O quarto Objetivo de Desenvolvimento Sustentável - educação de qualidade equitativa e inclusiva - nos compromete a ser a primeira geração na história a colocar todas as crianças para estudar até 2030.
Atualmente, a realidade vergonhosa é que 260 milhões estão fora da escola. Entre as que estão estudando, 400 milhões vão parar antes dos doze anos e mais de 800 milhões - o equivalente à metade dos meninos e meninas do mundo em desenvolvimento - vão concluir o ensino médio sem qualificações reconhecidas para a força de trabalho moderna.
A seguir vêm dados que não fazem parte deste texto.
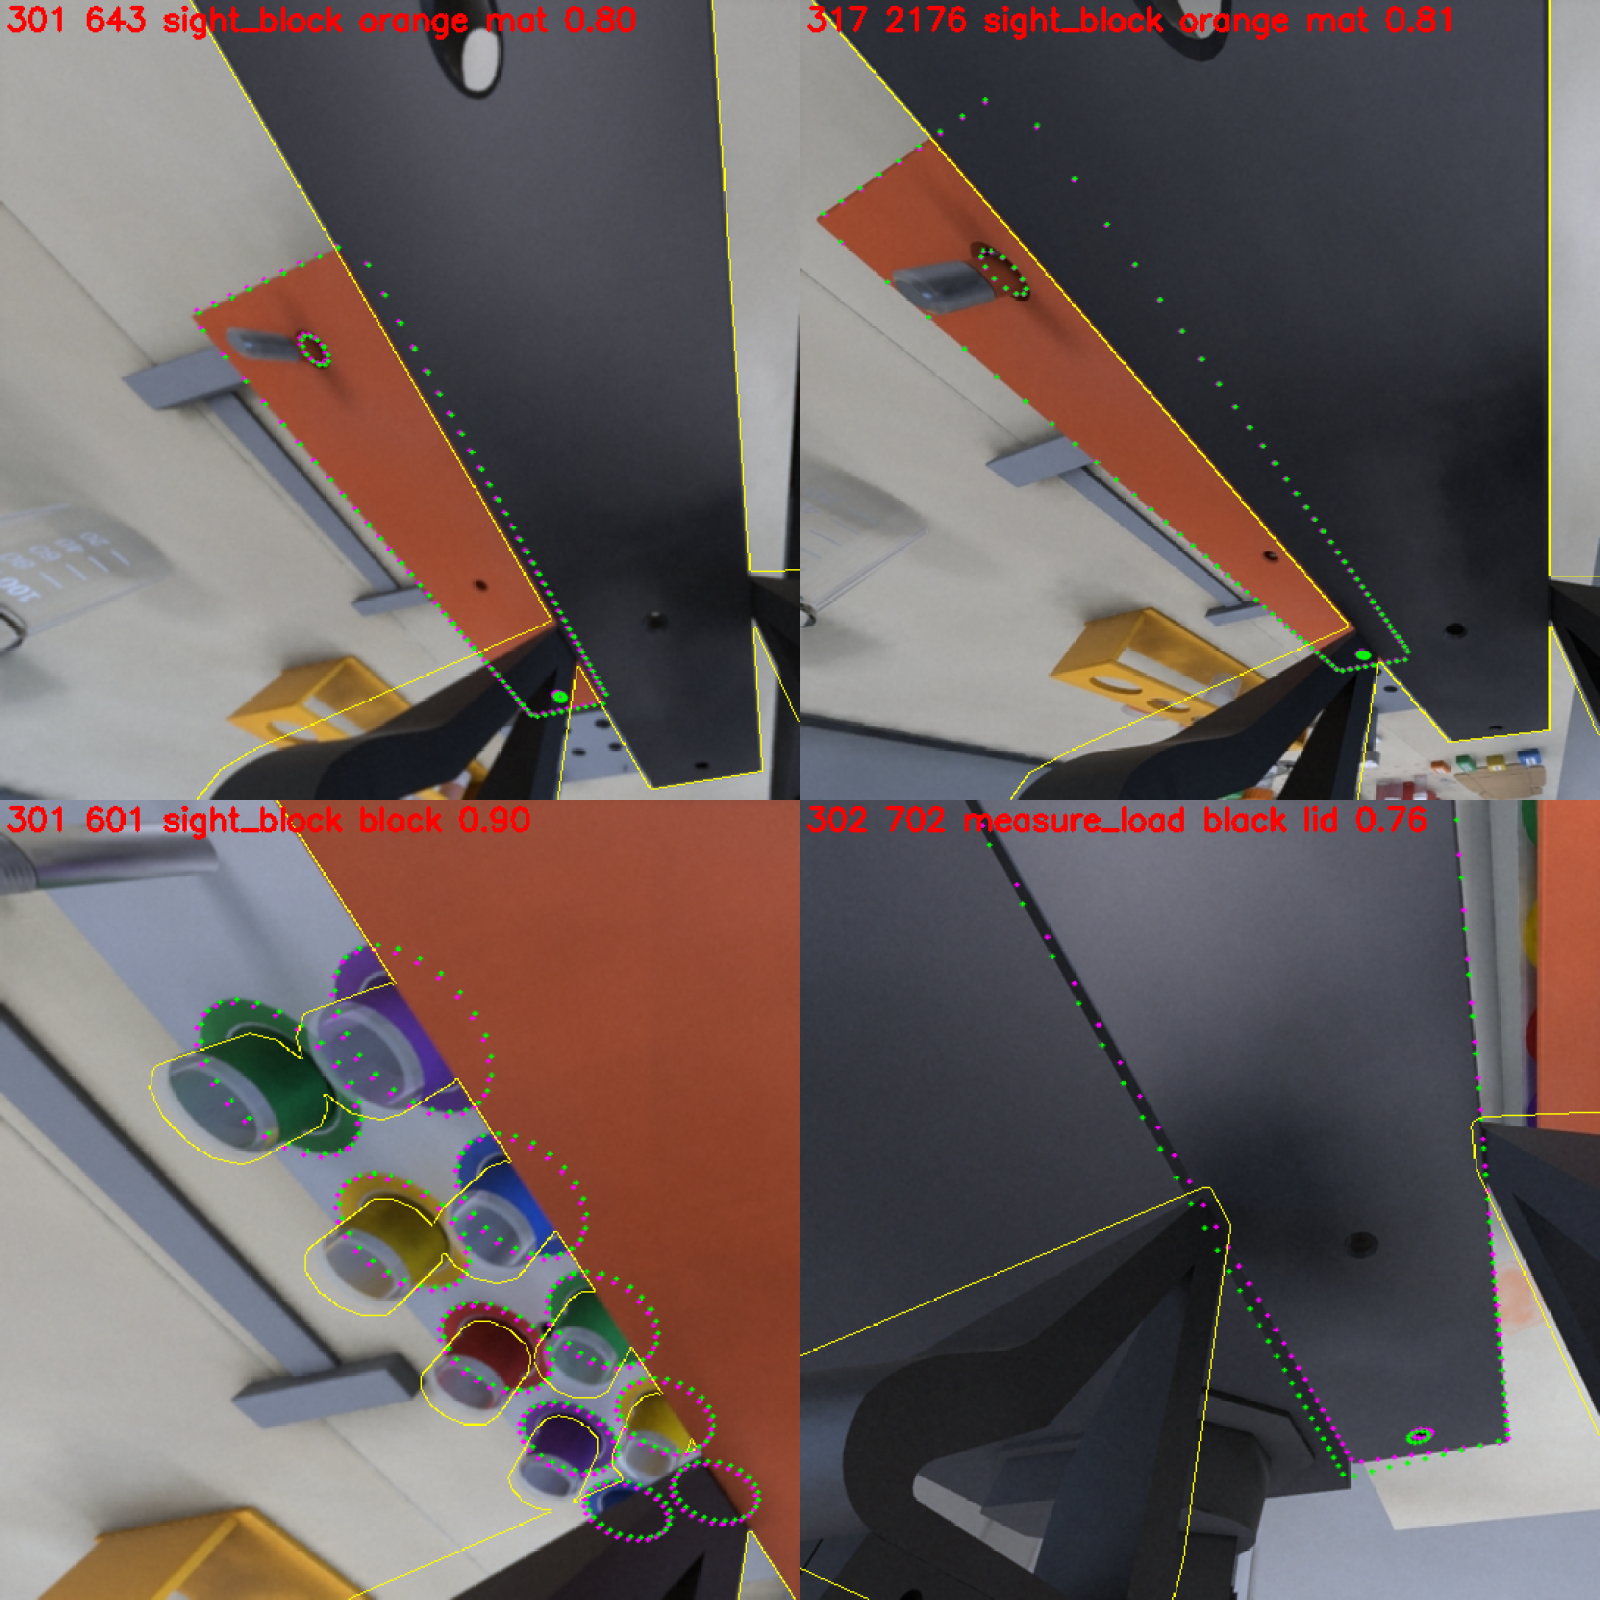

Um estudo recente do Banco Mundial mostra que o casamento infantil poderia se tornar coisa do passado se todas as meninas estivessem na escola. Infelizmente, cerca de 53% dos 430 milhões de garotas em idade escolar nos países de renda média a baixa não chegarão a completar o ensino médio, de acordo com o Instituto de Estatísticas da Unesco. O analfabetismo feminino tem um efeito devastador na saúde de qualquer comunidade; a taxa de mortalidade infantil na África, por exemplo, é muito mais alta entre as mães sem estudo.
Apesar do imenso desafio que temos pela frente, a ajuda internacional para a educação caiu na última década, de 13% para 10%. A quantia irrisória de US$10/criança por ano não é suficiente nem para comprar um livro didático usado.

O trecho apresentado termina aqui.